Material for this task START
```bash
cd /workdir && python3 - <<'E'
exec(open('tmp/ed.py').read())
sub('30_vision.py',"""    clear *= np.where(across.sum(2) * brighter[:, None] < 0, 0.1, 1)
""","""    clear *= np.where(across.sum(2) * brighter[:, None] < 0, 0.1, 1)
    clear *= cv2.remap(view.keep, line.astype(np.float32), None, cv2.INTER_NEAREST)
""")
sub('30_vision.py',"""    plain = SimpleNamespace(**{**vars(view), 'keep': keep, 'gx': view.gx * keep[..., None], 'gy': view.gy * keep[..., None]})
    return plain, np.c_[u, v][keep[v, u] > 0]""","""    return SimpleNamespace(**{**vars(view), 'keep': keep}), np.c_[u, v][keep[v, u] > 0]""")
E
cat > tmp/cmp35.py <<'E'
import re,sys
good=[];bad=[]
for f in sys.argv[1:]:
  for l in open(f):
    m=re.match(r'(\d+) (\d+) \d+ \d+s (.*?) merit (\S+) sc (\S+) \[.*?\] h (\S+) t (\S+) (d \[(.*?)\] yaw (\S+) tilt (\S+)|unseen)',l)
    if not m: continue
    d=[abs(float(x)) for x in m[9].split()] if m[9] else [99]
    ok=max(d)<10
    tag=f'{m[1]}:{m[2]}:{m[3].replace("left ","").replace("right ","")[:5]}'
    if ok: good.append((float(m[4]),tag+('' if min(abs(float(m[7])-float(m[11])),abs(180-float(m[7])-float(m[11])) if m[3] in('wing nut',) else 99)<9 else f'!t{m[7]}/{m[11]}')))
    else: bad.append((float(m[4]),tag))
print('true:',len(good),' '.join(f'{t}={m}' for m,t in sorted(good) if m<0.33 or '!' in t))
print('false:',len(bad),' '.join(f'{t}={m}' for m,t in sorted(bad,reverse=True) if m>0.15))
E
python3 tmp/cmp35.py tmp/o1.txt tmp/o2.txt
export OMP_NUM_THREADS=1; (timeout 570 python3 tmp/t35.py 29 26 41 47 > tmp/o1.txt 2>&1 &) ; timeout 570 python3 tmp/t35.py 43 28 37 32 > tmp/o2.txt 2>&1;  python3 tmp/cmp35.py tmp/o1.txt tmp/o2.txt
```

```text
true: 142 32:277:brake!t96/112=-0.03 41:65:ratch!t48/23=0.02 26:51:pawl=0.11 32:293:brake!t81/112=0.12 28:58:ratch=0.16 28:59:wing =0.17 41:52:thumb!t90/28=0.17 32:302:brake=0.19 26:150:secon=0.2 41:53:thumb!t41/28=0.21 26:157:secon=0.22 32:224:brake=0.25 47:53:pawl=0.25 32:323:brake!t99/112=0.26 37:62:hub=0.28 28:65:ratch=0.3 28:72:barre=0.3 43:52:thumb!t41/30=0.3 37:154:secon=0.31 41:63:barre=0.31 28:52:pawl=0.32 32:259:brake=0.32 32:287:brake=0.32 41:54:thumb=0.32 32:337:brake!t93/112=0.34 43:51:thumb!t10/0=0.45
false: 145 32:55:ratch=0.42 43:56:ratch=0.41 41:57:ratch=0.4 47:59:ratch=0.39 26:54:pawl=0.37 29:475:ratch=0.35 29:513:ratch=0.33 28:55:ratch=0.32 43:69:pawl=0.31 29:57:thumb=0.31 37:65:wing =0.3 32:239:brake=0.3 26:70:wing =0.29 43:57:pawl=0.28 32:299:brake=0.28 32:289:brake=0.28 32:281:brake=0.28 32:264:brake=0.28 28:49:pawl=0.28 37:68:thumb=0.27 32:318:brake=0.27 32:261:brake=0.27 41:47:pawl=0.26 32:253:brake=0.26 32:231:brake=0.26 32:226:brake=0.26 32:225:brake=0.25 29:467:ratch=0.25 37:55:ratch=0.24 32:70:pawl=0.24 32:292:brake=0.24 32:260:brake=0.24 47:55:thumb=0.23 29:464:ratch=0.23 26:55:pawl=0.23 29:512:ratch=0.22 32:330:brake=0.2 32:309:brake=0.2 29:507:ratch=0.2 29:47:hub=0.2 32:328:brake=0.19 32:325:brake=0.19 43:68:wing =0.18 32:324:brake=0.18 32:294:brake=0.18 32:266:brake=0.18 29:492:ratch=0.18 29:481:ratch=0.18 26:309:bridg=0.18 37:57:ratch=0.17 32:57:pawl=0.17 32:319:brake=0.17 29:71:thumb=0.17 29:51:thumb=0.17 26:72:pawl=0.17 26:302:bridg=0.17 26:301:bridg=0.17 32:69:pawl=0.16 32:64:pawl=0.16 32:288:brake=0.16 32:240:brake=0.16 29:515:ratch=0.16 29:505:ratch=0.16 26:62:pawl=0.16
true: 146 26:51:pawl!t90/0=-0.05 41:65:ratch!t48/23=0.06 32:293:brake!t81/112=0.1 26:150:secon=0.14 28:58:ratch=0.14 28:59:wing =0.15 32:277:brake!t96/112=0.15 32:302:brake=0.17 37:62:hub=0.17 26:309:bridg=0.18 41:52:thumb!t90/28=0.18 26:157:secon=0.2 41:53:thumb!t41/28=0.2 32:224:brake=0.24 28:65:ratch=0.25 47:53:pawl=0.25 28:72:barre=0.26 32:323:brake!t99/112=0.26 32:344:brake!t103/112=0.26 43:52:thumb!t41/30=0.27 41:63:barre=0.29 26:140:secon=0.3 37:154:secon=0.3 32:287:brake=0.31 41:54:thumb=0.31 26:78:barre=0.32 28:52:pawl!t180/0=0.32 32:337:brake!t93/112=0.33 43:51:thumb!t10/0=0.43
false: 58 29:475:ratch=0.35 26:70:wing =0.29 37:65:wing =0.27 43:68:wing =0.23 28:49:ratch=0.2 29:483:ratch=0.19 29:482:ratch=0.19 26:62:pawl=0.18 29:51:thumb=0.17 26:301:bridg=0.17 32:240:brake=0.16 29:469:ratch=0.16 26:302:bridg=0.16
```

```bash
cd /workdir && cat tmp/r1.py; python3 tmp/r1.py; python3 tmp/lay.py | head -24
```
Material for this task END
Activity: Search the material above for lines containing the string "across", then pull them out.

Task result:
sub('30_vision.py',"""    clear *= np.where(across.sum(2) * brighter[:, None] < 0, 0.1, 1)
""","""    clear *= np.where(across.sum(2) * brighter[:, None] < 0, 0.1, 1)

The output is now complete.